Chrysler Sale Bars Future Tort Claims

I have read Judge Gonzalez’s Order of June 1 concerning the sale of substantially all of the assets of Chrysler to Fiat, and it certainly appears to me that the sale will cut off  future products liability claims. 

Here is the key language Pages 42 – 44 of  the Court’s Order.

Category (3) consists of tort and consumer objections. Those objections relating to  lemon law and warranty claims have been resolved by the modification of relevant language in the Fale order. An objection (ECF Docket No. 1231) was raised regarding an environmental claim, but the property to which the claim related is no longer owned by the Debtors and the objection is therefore overruled. Various objections were raised related to property damage claims and personal injury and wrongful death claims, including those which have not yet occurred. Some of these objectors argue that their claims are not “interests in property” such that the purchased assets can be sold free and clear of them. However, the leading case on this issue, In re Trans World Airlines, Inc., 322 F.3d 283 (3d Cir. 2003) (“TWA”), makes clear that such tort claims are interests in property such that they are extinguished by a free and clear sale under section 363(f)(5) and are therefore extinguished by the Sale Transaction. See id. at 289, 293. The Court follows TWA and overrules the objections premised on this argument. Even so, in personam claims, including any potential state successor or transferee liability claims against
New Chrysler, as well as in rem interests, are encompassed by section 363(f) and are therefore extinguished by the Sale Transaction. See, e.g., In re White Motor Credit Corp., 75 B.R. 944, 949 (Bankr. N.D. Ohio 1987); In re All Am. Of Ashburn, Inc., 56 B.R. 186, 190 (Bankr. N.D. Ga. 1986).

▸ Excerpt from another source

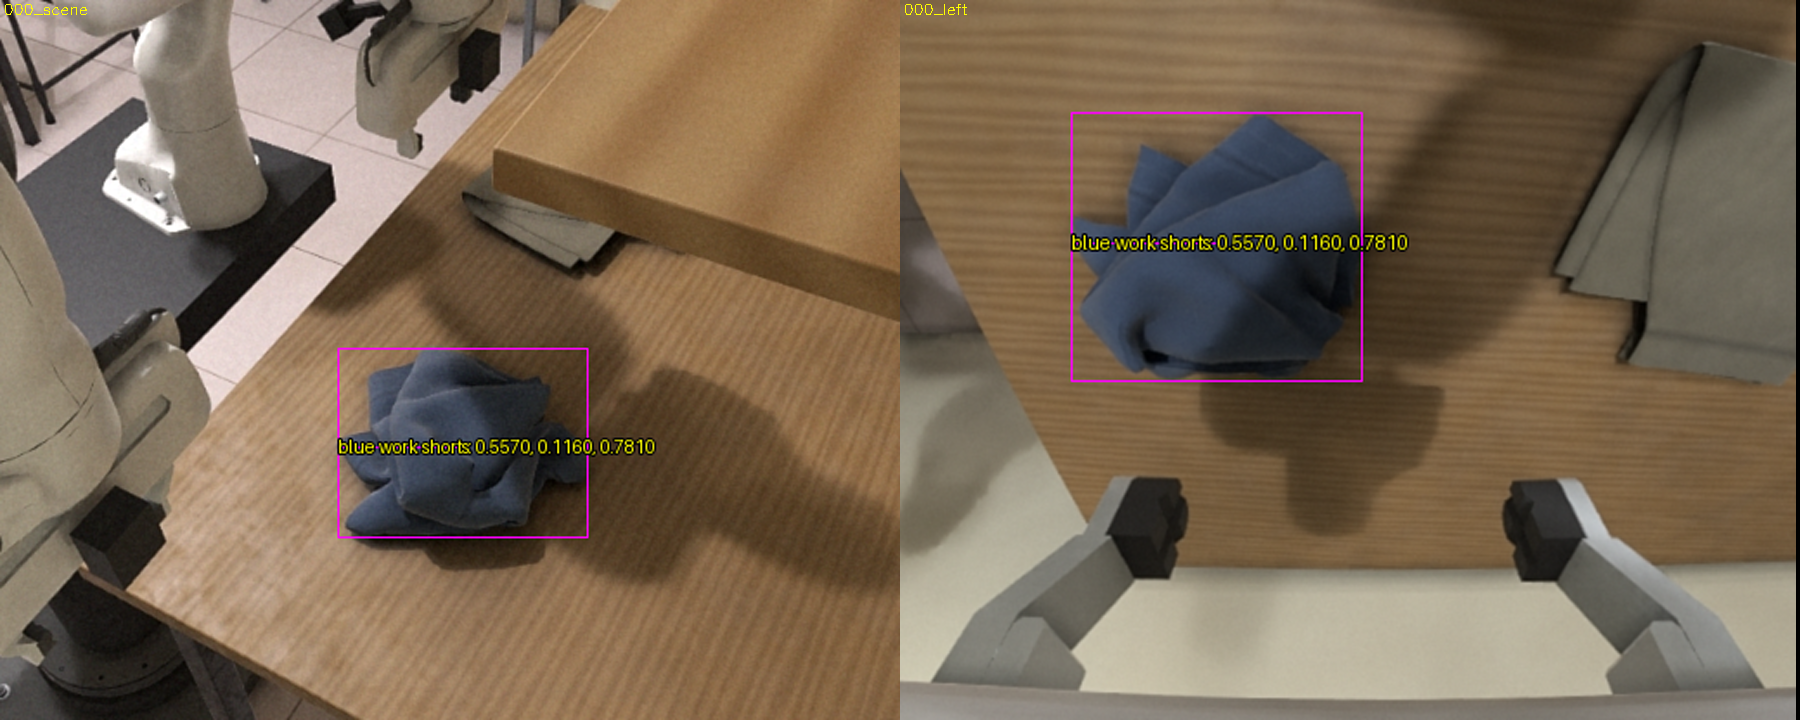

The Court also overrules the objections premised on this argument. Additionally, objections in this category touching upon notice and due process issues, particularly with respect to potential future tort claimants, are overruled as to those issues because, as discussed elsewhere in this Opinion, notice of the proposed sale was published in newspapers with very wide circulation. The Supreme Court has held that publication of notice in such newspapers provides sufficient notice to claimants “whose interests or whereabouts could not with due diligence be ascertained.” Mullane v. Cent. Hanover Bank & Trust Co., 339 U.S. 306, 317 (1950). Accordingly, as demonstrated by the objections themselves, the interests of tort
claimants, including potential future tort claimants, have been presented to the Court, and the objections raised by or on behalf of such claimants are overruled.
 

Other objections in this category are premised on the argument that a free and clear sale would be fundamentally unfair, inequitable, or in bad faith. The policy underlying section 363(f) is to allow a purchaser to assume only the liabilities that promote its commercial interests. See, e.g., In re New England Fish Co., 19 B.R. 323, 328-29 (Bankr. W.D. Wash. 1982); White Motor Credit, 75 B.R. at 951. Accordingly, objections premised on this argument are overruled. An objection in this category raised the Takings Clause of the Fifth Amendment, but this objection is overruled because the objector holds an unsecured claim, rather than a lien in some collateral that is property of the estate, which is a necessary prerequisite to a Fifth Amendment Takings Clause claim in the bankruptcy context. See U.S. v. Security Industrial Bank, 459 U.S. 70 (1982).  The same objection also raised the issue of the break-up fee being excessive, but this objection is overruled as untimely because that fee was approved in the Bidding Procedures Order and is not implicated since the assets are being sold to the original bidder. Another objection related to an asbestos claim raised both the failure to comply with section 524(g) and that the Sale Transaction improperly provides for the release of third parties, but this objection is overruled as to both issues because section 524(g) is inapplicable to a free and clear sale under section 363 and the Sale Transaction does not contain releases of third parties. Such claims can still be asserted against the Debtors’ estate. Other objections in this category which contend that the Sale Transaction is a sub rosa plan are overruled as to that issue but are addressed by the relevant sections of this Opinion.

What is unclear to me under this Order does, if anything to existing claims and judgments.  I will try to determine what is going there and let you know.

I am confident  that an appeal will be filed.

This decision, if it stands, will have an impact on component part manufacturers.  To the extent that a part fails you will see plaintiffs going directly to the component part manufacturer and not to Chrysler – the entity that injected the product into the stream of commerce.

But design claims?  Unless Chrysler out-sourced its design work, those claims will be gone unless state law permits a claim against the dealer.  Tennessee permits products liability claims against the retailer of a new product  if the manufacturer of the product is insolvent.  Of course, a lot of dealers are going out of business, but many of them have liability insurance that will provide some amount of monies who those who can prove that the vehicle was sold in a defective or unreasonably dangerous condition.